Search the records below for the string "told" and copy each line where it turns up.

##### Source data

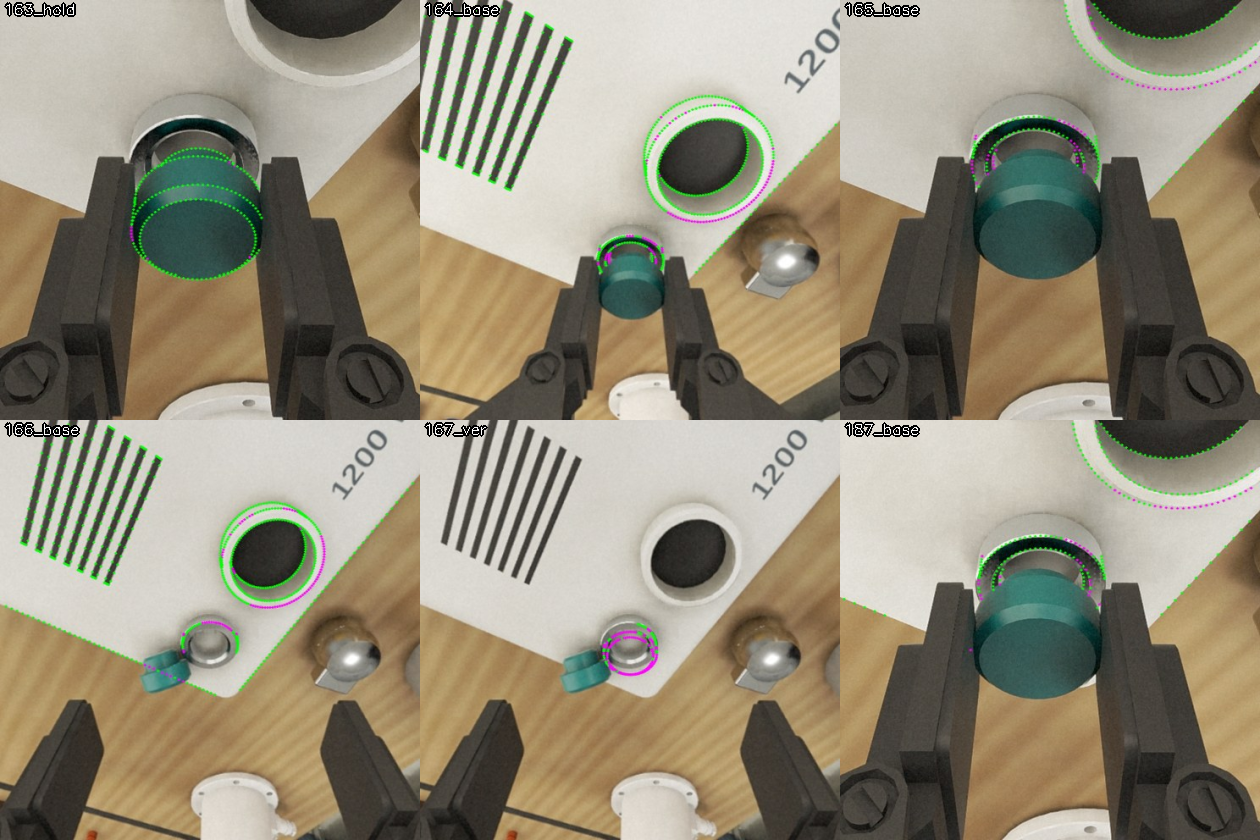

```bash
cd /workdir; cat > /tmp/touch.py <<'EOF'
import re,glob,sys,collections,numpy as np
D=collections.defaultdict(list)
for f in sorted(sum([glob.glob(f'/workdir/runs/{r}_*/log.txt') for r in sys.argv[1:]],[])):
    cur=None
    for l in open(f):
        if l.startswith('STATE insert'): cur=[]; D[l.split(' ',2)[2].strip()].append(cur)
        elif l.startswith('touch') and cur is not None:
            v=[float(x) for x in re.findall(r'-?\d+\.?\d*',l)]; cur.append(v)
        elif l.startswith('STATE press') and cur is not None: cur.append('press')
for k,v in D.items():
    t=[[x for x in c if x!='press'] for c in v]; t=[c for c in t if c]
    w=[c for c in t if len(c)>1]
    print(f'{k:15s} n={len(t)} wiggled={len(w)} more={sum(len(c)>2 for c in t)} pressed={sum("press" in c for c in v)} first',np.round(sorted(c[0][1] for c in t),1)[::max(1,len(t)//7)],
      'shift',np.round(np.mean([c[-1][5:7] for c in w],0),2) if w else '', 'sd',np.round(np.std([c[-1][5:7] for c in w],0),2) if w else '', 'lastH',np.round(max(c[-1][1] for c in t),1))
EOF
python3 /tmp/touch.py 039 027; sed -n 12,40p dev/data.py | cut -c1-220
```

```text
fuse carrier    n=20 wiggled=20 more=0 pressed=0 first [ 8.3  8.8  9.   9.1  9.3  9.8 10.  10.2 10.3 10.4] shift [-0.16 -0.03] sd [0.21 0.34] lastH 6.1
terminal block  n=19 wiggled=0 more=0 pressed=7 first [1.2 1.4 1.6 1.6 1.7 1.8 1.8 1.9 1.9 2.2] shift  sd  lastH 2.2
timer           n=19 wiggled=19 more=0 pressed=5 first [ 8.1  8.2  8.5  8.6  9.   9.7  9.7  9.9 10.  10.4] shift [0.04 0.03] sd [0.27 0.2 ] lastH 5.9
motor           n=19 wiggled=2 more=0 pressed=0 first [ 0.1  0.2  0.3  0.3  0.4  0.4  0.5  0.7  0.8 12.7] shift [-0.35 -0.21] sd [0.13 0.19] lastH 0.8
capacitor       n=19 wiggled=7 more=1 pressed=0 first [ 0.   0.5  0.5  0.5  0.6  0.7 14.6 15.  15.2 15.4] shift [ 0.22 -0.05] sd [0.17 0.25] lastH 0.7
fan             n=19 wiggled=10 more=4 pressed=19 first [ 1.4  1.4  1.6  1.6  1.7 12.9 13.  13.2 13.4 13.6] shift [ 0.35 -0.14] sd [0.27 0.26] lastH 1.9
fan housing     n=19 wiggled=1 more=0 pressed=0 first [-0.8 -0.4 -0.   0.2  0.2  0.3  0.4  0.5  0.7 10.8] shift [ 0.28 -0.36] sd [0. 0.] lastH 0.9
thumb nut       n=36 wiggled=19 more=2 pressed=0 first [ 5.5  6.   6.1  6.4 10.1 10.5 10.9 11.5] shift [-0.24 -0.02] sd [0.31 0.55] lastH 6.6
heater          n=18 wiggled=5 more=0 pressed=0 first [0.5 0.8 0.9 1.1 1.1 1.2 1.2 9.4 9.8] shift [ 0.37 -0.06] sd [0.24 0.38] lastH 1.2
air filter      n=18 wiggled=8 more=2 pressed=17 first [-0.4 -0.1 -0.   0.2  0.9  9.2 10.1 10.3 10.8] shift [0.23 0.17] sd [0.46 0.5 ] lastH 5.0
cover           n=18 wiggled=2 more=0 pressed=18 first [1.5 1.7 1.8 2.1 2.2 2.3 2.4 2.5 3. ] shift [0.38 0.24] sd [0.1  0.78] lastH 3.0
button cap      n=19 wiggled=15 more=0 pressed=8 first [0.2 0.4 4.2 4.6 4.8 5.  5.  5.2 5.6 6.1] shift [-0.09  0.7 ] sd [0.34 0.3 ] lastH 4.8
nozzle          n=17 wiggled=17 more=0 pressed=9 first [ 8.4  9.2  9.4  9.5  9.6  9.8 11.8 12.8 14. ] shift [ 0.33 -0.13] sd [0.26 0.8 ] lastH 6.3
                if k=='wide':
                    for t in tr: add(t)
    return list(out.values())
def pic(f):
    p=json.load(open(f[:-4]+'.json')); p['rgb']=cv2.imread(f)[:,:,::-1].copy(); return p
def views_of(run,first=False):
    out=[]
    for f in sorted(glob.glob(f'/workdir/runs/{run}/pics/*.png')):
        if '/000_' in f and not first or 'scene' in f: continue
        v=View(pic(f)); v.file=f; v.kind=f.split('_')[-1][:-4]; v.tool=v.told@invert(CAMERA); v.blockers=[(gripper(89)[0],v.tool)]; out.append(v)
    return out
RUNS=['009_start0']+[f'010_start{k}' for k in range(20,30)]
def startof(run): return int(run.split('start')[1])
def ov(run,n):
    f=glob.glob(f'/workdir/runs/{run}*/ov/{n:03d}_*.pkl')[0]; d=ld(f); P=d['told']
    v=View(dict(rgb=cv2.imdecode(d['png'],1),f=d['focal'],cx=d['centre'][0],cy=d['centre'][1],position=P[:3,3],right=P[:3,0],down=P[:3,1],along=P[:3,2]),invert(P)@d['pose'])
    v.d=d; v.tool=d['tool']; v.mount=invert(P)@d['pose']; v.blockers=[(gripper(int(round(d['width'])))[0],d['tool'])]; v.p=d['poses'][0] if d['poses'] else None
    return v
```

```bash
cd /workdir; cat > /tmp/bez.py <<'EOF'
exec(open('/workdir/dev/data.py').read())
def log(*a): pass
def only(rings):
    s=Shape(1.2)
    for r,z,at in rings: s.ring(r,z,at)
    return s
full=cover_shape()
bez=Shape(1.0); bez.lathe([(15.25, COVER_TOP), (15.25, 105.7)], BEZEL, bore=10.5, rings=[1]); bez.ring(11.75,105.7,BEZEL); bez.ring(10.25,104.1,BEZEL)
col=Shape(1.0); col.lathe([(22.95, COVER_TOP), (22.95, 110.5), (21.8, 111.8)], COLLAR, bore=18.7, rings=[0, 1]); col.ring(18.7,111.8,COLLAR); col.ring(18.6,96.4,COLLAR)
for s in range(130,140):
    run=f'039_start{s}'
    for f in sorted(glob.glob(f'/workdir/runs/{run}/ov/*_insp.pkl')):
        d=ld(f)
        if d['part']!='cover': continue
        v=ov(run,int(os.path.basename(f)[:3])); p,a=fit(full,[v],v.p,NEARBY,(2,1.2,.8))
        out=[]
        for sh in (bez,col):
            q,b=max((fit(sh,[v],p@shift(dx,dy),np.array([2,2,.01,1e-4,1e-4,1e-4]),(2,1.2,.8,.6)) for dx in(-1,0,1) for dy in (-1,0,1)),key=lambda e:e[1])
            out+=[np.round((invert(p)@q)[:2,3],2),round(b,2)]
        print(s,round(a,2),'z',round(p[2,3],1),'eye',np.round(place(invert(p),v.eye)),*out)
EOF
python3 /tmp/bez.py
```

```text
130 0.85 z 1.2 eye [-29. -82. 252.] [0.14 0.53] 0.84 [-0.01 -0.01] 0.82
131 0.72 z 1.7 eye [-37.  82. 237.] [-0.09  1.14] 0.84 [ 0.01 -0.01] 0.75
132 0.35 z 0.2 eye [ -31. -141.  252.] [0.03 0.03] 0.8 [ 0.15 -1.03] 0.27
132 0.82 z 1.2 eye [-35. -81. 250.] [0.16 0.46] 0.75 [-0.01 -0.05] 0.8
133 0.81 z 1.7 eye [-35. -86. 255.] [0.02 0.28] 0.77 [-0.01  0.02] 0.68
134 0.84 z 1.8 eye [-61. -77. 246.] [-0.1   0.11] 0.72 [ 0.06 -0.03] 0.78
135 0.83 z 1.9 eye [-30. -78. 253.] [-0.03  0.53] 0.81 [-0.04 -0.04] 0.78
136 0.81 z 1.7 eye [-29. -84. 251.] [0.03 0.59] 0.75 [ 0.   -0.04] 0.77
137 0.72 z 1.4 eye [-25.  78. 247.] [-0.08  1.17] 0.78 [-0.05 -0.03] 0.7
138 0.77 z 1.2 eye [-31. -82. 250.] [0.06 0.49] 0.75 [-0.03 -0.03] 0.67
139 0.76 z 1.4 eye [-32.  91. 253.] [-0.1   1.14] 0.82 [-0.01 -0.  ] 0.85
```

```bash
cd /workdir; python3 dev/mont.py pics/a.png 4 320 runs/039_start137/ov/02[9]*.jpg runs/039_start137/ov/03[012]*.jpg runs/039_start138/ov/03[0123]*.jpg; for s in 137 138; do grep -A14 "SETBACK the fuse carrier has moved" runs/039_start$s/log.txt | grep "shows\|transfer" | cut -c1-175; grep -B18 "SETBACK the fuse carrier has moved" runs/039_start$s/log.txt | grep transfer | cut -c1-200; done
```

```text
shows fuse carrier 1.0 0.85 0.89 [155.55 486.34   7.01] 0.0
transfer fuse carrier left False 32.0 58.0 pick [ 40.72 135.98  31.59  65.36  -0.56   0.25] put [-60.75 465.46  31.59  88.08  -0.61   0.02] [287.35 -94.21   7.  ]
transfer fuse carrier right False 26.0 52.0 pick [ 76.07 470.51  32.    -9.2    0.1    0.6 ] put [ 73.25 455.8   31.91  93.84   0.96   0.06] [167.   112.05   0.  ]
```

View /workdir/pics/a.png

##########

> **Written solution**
        v=View(pic(f)); v.file=f; v.kind=f.split('_')[-1][:-4]; v.tool=v.told@invert(CAMERA); v.blockers=[(gripper(89)[0],v.tool)]; out.append(v)
    f=glob.glob(f'/workdir/runs/{run}*/ov/{n:03d}_*.pkl')[0]; d=ld(f); P=d['told']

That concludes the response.